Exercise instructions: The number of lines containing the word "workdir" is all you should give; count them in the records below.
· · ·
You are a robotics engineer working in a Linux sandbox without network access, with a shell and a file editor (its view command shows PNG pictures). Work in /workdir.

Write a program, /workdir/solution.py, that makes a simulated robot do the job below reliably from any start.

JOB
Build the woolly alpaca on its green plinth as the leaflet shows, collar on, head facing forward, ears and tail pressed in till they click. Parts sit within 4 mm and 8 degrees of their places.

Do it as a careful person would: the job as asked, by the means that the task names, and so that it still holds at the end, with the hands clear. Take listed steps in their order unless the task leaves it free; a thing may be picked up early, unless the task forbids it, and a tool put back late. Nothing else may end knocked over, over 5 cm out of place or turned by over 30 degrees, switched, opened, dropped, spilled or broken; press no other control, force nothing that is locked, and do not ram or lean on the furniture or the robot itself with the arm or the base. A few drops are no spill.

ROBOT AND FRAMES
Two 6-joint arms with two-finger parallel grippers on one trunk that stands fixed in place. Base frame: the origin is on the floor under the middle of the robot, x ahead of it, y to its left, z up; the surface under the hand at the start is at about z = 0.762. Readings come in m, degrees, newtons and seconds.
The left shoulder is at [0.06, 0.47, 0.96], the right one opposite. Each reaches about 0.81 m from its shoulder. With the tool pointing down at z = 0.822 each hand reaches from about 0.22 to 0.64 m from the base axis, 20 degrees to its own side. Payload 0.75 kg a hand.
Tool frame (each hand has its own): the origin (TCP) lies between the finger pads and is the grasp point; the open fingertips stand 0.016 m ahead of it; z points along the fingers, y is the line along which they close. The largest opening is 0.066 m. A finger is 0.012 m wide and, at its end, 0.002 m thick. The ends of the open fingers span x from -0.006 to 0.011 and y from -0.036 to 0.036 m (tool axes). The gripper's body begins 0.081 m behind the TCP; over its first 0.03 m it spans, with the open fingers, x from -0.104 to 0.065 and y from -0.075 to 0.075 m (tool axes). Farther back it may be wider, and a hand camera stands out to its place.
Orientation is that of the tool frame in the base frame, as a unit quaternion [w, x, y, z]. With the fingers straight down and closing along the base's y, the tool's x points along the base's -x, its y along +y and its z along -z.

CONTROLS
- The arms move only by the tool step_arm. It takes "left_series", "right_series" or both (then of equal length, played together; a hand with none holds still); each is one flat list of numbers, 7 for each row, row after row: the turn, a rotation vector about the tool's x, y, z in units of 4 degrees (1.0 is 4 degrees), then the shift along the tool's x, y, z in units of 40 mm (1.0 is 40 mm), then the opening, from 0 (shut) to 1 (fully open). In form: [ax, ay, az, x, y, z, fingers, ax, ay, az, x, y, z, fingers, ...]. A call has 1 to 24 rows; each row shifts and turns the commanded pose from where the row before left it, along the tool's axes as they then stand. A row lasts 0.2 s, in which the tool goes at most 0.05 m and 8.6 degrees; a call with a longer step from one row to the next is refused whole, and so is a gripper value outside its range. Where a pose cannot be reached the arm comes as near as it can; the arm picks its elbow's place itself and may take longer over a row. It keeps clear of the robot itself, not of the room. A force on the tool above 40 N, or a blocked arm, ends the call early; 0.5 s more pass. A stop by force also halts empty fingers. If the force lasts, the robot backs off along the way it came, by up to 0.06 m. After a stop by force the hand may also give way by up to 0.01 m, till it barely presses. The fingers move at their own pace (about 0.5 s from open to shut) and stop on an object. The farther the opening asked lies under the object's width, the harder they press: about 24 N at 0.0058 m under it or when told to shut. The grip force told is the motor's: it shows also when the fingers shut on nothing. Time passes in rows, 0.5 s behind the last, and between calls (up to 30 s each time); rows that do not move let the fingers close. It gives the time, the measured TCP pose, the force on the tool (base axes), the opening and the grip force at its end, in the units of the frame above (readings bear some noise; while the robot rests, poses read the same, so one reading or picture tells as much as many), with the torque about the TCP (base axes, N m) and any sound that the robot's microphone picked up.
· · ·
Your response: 2